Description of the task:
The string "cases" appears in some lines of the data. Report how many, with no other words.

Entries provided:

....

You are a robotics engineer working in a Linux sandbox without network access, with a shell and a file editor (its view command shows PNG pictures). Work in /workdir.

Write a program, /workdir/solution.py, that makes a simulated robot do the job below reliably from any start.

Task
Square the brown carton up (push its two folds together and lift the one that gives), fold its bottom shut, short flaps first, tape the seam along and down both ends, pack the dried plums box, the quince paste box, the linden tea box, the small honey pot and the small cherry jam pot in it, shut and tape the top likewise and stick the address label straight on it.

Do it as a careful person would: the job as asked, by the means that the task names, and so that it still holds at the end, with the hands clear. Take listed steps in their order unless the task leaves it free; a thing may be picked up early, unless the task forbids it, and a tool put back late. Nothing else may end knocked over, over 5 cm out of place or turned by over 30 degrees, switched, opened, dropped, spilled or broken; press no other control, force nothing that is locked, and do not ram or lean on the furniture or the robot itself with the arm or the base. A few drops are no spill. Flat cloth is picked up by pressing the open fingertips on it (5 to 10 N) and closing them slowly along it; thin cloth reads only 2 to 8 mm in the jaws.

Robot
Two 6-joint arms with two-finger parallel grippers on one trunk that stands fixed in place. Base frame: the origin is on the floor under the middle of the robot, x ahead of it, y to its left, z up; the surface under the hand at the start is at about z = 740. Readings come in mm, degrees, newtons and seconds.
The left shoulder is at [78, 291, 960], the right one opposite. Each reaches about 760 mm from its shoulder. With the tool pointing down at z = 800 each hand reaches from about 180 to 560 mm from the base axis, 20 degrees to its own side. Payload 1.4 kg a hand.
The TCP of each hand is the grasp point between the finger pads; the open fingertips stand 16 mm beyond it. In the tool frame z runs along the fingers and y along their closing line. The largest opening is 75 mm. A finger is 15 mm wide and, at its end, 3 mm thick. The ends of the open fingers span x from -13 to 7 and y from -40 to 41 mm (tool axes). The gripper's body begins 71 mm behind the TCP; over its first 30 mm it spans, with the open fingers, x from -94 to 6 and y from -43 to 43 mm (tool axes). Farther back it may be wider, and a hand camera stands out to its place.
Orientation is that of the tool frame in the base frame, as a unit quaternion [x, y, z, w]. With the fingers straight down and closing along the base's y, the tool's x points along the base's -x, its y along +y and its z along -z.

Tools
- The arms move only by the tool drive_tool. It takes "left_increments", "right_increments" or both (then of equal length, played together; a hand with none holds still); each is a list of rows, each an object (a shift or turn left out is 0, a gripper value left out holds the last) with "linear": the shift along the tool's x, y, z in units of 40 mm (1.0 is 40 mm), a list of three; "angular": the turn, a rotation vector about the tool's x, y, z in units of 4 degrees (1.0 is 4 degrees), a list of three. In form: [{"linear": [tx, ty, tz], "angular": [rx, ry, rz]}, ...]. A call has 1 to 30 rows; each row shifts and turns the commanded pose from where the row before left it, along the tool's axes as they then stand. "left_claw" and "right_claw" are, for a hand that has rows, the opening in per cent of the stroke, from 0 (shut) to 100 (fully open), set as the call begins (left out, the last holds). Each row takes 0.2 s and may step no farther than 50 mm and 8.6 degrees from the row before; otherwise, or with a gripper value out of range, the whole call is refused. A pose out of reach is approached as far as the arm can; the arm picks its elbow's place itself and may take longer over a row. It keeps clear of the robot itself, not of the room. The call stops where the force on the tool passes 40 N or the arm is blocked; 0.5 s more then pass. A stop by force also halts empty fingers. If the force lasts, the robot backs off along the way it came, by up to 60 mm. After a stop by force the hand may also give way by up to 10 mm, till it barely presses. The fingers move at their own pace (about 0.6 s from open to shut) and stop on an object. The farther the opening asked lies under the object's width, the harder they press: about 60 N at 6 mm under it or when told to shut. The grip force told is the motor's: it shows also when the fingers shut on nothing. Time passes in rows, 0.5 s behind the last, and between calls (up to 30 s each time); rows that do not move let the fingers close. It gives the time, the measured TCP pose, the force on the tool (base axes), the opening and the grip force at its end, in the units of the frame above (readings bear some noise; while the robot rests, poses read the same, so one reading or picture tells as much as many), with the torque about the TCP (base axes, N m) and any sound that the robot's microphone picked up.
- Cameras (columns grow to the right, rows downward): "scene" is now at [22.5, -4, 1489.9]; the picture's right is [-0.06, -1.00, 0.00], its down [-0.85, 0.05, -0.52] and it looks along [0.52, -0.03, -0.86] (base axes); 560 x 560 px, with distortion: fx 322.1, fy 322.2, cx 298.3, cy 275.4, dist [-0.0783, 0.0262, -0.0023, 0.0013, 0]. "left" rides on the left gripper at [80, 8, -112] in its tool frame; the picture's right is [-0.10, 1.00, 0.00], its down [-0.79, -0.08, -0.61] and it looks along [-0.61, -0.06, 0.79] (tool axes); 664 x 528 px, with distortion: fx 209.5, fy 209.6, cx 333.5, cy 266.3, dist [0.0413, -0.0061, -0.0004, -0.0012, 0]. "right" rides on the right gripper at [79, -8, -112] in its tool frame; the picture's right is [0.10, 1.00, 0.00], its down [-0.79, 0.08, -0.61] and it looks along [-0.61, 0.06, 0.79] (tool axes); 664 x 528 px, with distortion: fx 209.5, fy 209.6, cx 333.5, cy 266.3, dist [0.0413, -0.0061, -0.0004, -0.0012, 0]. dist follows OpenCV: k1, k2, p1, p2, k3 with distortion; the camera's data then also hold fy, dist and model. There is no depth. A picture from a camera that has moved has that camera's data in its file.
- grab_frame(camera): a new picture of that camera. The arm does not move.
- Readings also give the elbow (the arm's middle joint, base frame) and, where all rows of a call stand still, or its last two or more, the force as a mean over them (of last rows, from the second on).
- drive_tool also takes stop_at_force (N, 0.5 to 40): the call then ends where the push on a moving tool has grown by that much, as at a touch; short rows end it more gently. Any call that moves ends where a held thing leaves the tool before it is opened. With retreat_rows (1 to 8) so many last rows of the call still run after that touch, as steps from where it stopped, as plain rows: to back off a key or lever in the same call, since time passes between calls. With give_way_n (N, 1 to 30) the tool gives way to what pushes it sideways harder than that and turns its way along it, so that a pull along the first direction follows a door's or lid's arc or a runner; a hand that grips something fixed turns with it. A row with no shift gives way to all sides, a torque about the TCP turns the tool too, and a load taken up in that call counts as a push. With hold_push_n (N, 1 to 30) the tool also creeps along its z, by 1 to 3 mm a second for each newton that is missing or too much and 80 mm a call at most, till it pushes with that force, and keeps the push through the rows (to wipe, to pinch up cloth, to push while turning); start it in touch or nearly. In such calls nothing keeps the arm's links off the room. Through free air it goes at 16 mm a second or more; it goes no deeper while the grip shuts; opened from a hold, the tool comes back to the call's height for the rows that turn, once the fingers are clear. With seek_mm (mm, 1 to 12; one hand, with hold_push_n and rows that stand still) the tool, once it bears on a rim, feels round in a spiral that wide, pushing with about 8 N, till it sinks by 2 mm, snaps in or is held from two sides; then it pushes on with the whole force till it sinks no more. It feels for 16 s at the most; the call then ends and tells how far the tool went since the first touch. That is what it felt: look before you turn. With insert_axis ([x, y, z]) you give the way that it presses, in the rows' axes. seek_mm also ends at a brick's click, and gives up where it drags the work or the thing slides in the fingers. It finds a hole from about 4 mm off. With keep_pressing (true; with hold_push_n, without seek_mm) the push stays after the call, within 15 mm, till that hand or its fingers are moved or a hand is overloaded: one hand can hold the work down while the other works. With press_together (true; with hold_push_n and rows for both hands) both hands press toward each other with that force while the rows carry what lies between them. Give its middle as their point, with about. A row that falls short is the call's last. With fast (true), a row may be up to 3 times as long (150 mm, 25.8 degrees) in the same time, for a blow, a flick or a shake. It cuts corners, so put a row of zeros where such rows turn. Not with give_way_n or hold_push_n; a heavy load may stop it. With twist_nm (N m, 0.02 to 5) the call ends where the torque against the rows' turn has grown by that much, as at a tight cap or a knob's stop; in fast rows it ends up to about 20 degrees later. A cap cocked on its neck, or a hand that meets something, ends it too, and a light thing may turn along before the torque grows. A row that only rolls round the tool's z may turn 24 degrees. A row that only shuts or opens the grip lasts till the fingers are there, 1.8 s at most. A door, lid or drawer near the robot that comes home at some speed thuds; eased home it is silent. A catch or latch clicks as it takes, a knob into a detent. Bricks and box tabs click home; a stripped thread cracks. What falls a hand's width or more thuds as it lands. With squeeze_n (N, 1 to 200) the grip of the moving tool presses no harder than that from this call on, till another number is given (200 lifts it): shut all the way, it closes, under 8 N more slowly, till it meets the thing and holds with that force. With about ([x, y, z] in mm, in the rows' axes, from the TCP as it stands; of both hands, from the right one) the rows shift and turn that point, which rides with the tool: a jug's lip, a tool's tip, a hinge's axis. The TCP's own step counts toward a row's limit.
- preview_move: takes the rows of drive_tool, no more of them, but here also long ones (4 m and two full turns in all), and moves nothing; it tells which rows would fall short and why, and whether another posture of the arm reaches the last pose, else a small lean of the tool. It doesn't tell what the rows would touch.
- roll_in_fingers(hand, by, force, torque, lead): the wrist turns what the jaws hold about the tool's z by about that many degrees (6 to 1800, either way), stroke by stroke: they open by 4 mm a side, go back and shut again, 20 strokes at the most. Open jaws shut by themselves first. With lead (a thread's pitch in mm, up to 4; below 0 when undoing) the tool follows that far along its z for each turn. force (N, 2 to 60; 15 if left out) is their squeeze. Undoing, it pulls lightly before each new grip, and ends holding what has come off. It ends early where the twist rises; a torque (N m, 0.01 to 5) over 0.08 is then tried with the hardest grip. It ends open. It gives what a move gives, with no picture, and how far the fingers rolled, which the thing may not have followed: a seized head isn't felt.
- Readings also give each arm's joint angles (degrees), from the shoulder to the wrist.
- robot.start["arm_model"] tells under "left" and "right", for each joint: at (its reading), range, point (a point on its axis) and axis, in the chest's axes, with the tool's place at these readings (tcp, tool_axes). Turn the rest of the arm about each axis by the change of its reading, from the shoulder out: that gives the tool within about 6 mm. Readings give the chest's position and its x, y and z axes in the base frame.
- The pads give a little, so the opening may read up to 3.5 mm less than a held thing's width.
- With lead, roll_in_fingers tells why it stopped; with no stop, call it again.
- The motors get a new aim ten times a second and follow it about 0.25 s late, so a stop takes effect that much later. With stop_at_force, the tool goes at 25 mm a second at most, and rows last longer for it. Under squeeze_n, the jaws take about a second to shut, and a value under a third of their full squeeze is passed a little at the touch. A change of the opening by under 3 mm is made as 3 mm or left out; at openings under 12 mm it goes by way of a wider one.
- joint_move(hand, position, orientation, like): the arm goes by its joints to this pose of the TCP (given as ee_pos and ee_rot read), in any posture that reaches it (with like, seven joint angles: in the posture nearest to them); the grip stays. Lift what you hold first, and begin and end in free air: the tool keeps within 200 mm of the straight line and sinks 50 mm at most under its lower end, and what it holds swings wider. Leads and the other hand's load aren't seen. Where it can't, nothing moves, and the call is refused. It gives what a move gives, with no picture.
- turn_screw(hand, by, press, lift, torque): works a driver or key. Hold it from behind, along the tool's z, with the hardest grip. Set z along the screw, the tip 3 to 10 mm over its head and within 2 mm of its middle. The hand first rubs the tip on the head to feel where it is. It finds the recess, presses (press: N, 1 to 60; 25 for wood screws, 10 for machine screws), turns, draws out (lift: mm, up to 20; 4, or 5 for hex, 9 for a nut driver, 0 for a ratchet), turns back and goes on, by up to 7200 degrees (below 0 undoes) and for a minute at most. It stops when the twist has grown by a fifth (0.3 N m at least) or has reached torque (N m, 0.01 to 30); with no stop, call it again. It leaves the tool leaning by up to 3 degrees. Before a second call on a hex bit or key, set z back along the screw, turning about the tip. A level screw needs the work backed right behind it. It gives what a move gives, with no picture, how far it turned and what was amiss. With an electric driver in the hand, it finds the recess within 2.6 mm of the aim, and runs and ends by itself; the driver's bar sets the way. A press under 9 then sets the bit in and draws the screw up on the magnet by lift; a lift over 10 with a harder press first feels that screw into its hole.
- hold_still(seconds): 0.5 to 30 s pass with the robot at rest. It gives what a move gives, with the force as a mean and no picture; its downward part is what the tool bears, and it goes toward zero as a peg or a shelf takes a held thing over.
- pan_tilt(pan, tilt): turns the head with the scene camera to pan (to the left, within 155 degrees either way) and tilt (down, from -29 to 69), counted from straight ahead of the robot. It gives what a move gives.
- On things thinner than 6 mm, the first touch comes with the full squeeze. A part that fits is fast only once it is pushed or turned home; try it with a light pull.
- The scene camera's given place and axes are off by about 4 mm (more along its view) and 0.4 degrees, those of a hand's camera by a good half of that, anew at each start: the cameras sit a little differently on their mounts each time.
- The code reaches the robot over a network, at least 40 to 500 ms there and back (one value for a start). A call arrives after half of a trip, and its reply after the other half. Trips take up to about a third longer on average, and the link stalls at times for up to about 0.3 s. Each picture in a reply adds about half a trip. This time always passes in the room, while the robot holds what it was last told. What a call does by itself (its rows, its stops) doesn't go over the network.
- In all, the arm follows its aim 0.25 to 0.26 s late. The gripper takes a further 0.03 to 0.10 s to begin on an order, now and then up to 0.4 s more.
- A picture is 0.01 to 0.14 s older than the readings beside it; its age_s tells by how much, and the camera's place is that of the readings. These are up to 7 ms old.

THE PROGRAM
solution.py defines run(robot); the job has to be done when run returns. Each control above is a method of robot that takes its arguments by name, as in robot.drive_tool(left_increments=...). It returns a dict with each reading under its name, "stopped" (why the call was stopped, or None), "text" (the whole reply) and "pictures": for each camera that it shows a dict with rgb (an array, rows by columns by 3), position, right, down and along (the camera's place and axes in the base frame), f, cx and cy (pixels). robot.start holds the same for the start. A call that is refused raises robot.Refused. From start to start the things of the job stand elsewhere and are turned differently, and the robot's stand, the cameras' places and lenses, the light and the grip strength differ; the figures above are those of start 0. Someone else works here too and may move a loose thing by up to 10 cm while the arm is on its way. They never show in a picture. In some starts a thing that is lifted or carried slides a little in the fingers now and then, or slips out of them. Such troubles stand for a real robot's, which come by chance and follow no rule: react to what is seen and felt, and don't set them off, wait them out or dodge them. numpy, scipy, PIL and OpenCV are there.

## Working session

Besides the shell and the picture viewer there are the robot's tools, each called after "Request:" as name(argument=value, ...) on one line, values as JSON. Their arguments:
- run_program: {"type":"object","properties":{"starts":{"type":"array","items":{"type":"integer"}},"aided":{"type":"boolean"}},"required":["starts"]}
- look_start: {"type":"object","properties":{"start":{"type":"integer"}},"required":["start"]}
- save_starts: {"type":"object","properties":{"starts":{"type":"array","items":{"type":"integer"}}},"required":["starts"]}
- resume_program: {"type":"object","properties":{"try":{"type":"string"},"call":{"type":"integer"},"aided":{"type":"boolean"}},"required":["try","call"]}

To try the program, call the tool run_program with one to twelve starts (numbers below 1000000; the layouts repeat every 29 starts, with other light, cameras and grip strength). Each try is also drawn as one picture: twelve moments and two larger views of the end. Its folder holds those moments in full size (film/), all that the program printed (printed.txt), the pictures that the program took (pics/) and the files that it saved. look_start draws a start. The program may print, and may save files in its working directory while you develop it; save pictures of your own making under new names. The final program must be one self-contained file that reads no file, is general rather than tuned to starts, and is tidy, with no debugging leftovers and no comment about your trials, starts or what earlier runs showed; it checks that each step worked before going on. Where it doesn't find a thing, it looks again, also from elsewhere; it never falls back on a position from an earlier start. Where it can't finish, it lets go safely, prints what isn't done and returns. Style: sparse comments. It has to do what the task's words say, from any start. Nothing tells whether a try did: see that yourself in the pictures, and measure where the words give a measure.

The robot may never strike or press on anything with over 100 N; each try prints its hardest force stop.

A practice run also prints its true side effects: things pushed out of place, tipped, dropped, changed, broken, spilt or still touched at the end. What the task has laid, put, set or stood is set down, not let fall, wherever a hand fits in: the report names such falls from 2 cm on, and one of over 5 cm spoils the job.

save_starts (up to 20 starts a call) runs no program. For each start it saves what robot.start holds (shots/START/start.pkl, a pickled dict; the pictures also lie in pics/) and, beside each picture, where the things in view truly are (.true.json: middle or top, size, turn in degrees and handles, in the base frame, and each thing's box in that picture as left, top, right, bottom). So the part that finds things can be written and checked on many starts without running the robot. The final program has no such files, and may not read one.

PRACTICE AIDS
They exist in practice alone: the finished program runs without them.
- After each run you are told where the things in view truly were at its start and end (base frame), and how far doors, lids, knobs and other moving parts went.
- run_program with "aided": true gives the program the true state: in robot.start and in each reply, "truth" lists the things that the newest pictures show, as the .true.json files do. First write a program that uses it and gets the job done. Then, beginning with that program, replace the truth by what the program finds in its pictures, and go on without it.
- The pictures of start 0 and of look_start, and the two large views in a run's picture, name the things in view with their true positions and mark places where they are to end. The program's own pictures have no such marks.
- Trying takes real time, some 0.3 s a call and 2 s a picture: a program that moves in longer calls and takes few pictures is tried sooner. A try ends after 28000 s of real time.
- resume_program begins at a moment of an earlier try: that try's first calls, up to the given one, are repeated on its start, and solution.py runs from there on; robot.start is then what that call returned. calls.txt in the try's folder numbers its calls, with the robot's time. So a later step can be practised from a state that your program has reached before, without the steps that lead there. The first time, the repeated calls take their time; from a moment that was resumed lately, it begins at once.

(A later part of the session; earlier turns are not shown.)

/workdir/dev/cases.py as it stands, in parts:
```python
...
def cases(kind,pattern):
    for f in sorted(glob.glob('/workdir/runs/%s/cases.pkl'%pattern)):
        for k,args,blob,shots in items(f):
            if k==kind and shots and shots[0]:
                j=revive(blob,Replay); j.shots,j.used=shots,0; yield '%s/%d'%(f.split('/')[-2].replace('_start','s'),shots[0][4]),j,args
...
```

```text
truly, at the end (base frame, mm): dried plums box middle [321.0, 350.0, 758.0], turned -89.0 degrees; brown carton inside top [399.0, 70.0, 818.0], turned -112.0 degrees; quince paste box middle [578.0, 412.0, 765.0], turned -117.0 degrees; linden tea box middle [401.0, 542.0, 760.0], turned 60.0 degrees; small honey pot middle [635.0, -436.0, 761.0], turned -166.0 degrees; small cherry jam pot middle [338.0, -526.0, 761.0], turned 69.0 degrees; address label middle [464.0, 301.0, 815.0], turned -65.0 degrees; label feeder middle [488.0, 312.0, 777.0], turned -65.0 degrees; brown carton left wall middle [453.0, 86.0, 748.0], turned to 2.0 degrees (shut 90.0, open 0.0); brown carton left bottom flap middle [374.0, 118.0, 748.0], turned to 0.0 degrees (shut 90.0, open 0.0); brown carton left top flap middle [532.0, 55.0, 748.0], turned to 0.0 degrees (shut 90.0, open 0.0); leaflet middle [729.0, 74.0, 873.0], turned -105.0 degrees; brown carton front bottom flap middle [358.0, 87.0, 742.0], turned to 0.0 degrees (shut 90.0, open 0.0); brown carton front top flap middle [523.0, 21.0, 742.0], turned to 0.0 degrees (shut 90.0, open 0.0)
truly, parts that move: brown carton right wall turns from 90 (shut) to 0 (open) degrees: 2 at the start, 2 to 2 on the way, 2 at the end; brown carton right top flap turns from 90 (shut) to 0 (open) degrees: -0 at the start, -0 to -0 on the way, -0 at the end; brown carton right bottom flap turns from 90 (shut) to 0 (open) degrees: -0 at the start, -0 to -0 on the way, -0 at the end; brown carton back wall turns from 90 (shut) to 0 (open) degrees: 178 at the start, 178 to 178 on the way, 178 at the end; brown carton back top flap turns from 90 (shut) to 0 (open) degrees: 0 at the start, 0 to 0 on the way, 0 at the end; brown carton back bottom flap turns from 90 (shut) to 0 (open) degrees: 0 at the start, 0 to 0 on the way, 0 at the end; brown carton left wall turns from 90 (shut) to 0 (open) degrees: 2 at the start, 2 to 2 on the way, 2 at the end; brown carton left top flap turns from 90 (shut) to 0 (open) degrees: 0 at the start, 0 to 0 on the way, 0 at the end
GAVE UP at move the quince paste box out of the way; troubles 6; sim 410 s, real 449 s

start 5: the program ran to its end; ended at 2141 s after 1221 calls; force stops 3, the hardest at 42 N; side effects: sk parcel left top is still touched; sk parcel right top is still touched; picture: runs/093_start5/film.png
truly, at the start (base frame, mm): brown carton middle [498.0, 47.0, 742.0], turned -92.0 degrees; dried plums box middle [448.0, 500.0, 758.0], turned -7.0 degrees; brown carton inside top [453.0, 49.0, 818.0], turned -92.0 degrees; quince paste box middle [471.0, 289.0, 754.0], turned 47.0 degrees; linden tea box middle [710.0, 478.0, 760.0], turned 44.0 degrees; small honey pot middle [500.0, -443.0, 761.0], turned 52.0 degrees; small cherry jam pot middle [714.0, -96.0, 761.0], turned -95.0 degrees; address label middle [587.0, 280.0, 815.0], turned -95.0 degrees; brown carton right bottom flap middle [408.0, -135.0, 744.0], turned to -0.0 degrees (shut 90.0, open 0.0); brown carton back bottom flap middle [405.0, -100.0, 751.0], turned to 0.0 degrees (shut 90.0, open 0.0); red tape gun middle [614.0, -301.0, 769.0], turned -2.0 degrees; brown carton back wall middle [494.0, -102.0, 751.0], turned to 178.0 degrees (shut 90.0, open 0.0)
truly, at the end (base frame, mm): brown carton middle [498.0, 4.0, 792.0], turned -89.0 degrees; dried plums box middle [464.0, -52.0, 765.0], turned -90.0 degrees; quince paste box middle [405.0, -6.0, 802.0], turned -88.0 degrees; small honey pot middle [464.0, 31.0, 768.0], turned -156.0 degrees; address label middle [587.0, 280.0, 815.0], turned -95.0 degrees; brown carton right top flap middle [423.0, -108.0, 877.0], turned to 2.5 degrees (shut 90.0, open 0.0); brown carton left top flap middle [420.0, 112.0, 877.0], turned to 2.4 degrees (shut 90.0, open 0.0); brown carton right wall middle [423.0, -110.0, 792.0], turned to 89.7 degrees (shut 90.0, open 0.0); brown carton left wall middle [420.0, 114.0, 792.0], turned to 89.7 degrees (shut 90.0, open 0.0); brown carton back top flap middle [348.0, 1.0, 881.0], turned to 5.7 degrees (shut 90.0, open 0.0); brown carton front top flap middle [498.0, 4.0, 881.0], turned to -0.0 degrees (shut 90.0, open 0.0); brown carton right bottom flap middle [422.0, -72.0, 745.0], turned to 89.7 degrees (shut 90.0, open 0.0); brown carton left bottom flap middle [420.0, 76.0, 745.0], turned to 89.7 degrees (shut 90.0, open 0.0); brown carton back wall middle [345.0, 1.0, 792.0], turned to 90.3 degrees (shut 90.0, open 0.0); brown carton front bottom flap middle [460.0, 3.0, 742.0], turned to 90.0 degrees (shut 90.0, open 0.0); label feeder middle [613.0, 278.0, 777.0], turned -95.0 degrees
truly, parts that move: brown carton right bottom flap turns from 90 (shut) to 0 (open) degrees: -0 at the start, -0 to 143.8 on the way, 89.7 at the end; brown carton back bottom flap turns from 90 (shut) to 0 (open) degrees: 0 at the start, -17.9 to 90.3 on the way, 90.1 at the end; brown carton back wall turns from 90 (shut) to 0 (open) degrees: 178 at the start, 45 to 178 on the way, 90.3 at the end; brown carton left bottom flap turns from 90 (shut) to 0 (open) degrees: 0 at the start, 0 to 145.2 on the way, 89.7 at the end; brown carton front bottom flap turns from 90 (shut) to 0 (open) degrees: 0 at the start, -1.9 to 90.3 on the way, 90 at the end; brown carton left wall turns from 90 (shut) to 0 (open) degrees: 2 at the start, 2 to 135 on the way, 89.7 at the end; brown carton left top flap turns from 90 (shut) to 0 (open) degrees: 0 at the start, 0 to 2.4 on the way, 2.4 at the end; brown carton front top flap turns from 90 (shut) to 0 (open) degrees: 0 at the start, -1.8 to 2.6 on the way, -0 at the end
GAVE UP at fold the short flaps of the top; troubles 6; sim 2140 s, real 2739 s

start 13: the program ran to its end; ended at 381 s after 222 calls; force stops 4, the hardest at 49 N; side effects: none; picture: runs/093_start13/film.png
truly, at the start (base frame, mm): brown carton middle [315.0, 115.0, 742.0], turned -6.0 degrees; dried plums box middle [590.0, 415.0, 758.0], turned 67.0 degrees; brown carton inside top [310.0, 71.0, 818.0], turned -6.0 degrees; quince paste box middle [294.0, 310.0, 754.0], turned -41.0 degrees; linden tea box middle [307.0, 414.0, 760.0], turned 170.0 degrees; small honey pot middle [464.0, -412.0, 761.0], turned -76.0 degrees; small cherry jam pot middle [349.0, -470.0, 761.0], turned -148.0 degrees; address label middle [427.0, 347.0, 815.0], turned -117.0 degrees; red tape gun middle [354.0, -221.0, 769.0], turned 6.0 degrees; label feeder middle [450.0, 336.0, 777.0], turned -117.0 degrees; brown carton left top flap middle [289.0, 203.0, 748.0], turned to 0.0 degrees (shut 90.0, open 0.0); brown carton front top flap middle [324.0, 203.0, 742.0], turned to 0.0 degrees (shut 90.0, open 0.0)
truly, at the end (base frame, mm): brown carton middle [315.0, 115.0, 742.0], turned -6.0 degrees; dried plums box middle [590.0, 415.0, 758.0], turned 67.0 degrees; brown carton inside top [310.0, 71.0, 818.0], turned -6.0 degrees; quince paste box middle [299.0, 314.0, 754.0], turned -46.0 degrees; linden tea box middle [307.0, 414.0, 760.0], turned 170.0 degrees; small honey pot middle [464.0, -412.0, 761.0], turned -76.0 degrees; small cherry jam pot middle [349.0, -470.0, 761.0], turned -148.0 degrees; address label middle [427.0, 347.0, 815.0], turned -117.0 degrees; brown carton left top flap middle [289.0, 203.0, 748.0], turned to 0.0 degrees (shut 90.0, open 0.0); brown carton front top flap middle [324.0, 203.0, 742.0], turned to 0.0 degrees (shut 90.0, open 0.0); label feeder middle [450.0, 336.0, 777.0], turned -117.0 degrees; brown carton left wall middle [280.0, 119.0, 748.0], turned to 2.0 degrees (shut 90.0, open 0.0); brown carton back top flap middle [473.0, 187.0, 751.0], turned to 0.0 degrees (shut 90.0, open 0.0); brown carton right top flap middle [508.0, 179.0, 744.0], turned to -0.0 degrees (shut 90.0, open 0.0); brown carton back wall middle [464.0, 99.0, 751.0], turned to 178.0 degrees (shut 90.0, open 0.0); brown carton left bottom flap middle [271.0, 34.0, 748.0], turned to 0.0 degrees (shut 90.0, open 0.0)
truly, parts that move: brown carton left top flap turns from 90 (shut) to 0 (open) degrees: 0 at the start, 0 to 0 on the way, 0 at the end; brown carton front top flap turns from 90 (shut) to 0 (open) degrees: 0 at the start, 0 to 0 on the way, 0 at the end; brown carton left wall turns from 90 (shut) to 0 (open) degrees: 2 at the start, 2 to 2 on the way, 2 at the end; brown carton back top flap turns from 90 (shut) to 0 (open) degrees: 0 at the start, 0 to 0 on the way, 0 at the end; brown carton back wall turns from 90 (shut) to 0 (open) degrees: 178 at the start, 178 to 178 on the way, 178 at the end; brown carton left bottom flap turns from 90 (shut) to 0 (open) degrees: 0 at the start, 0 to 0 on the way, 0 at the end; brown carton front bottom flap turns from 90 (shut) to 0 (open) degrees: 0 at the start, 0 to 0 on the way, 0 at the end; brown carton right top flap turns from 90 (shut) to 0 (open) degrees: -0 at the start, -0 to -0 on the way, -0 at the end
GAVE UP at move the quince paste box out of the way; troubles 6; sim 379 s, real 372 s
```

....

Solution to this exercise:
3